Тверской Баскак (СИ)
Подумав, ловлю себя на том, что отлично понимаю разницу между узбекским двадцать первого века и тем языком, на котором говорит этот мужик в чалме. Эта мысль меня доконала и заставила окончательно поверить в достоверность происходящего.
«Теперь надо сложить все в одну кучу и что-то решать. От меня ждут ответа и от того, что я сейчас скажу будет зависеть моя дальнейшая судьба. — Мысли хаотически кружатся в голове в поисках правильных слов. — Они считают меня священником. Почему? Идиот! У тебя же крест с ладонь болтается на груди и халат черный как сутана, на кого еще ты можешь быть похож в мире, где летом носят шубу на голое тело⁈ Ладно! И что это мне дает? Ничего! А почему они думают, что я католик? Господи, да потому что крест с распятием! Сеня, как был ты придурком в школе, так им и остался! Верующим вдруг стал, за православие горой, а сам даже крест правильный выбрать не смог».
Чувствую, ситуация накаляется, ладонь крепыша уже легла на рукоять сабли.
«Надо что-то решать! Может и хорошо, что они меня за священника принимают. Как я помню, монголы священников и церковь не трогали, даже налогом не облагали. Тогда, кто же я, и что тут делаю? Что вообще католику делать здесь? Стоп! Был какой-то представитель папы римского при дворе хана, Плано Карпини, кажется. Значит, теоретически я тоже могу быть посланцем папского двора. Посланцем куда? Какой же сейчас год?»
Понимаю, что тянуть с ответом больше нельзя и бросаюсь как в омут головой.
— Я, Иоанн Манчини, нунций папы римского, — тут запинаюсь, потому что легко справившись со своим именем, вдруг осознаю — надо добавить имя папы, а я понятия не имею, кто там в Риме сейчас занимает святой престол. К счастью для меня, имя папы «клоуна» не заинтересовало, а вот то, что я отвечаю на чистом хорезмийском диалекте впечатление произвело.
В глазах всадника в чалме засветился неподдельный интерес.
— Ты говоришь, как житель Бухары. Откуда знаешь язык?
«Играть с листа, так играть».
Решившись, я полностью отдаюсь импровизации.
— Несущему слово божие многое приходится знать и многое уметь. — Все верно, довольно успокаиваюсь. Надо говорить много, многозначительно и непонятно, это всегда производит впечатление. Пока думаю, чтобы еще добавить, замечаю серебряную цепь на груди монгола и болтающуюся на ней бронзовую табличку. Тут же мелькает мысль:
«Пайзца! У монголов это, как у большевиков мандат! Скорее всего, этот крепыш следует по приказу великого хана».

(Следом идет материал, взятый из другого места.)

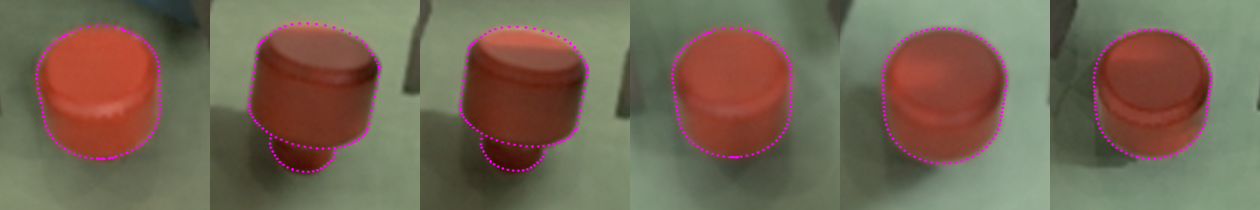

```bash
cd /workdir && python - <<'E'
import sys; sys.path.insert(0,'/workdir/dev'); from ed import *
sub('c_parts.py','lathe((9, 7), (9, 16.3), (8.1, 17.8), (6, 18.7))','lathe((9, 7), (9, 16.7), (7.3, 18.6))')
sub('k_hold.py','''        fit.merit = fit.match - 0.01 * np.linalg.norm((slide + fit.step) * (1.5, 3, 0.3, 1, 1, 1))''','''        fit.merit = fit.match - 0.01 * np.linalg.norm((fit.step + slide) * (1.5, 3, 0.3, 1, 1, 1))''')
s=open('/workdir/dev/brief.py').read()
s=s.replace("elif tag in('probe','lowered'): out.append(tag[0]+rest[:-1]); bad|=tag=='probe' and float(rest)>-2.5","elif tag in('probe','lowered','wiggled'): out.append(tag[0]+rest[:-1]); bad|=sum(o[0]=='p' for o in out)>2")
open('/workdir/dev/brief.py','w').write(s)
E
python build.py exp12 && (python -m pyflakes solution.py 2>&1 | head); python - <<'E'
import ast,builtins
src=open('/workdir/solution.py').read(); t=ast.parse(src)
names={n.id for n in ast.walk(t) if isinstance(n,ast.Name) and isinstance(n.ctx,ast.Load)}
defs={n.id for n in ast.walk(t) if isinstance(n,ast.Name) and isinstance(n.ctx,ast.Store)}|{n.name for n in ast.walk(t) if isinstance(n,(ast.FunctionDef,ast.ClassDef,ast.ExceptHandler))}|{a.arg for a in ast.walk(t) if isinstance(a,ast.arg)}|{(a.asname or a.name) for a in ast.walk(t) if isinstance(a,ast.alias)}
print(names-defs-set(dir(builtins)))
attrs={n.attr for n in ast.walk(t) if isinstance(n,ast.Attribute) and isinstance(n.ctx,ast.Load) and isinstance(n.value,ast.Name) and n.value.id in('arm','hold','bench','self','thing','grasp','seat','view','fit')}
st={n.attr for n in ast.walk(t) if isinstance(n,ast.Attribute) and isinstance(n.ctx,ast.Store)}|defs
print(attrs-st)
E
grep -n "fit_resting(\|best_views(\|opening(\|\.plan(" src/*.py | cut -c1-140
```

Не успеваю обдумать свое умозаключение, как вдруг неожиданно для самого себя склоняю голову в сторону степного батыра и выдаю на чистом монгольском.
— Представителю великого хана мое глубочайшее почтение.
Теперь удивление написано на лице не только хорезмийца.
— Зачем ты здесь? — Узкие щели прищуренных глаз впились мне в лицо. — Идешь в Киев?
«Хорошо, когда тебе дают подсказку, — радостно вспыхивает у меня в голове, — если еще скажут зачем, то вообще будет замечательно».
Выдерживаю максимально возможную паузу, но видимо «помогать» мне больше никто не собирается, и я соглашаюсь.
— Да, иду к князю киевскому.
Тут же получаю, как говорят американцы, fucking question.
— Зачем?
Надеваю на лицо маску смирения и почтительности.
— Дела веры и воля святого престола направляют стопы мои.
Как ни странно, мой идиотский ответ всех устроил. Хорезмиец, оценив меня еще одним пронизывающим взглядом, вдруг нагнулся к уху монгола и что-то зашептал. Выражение лица у сына степей ничуть не изменилось, но едва заметный кивок я все же заметил.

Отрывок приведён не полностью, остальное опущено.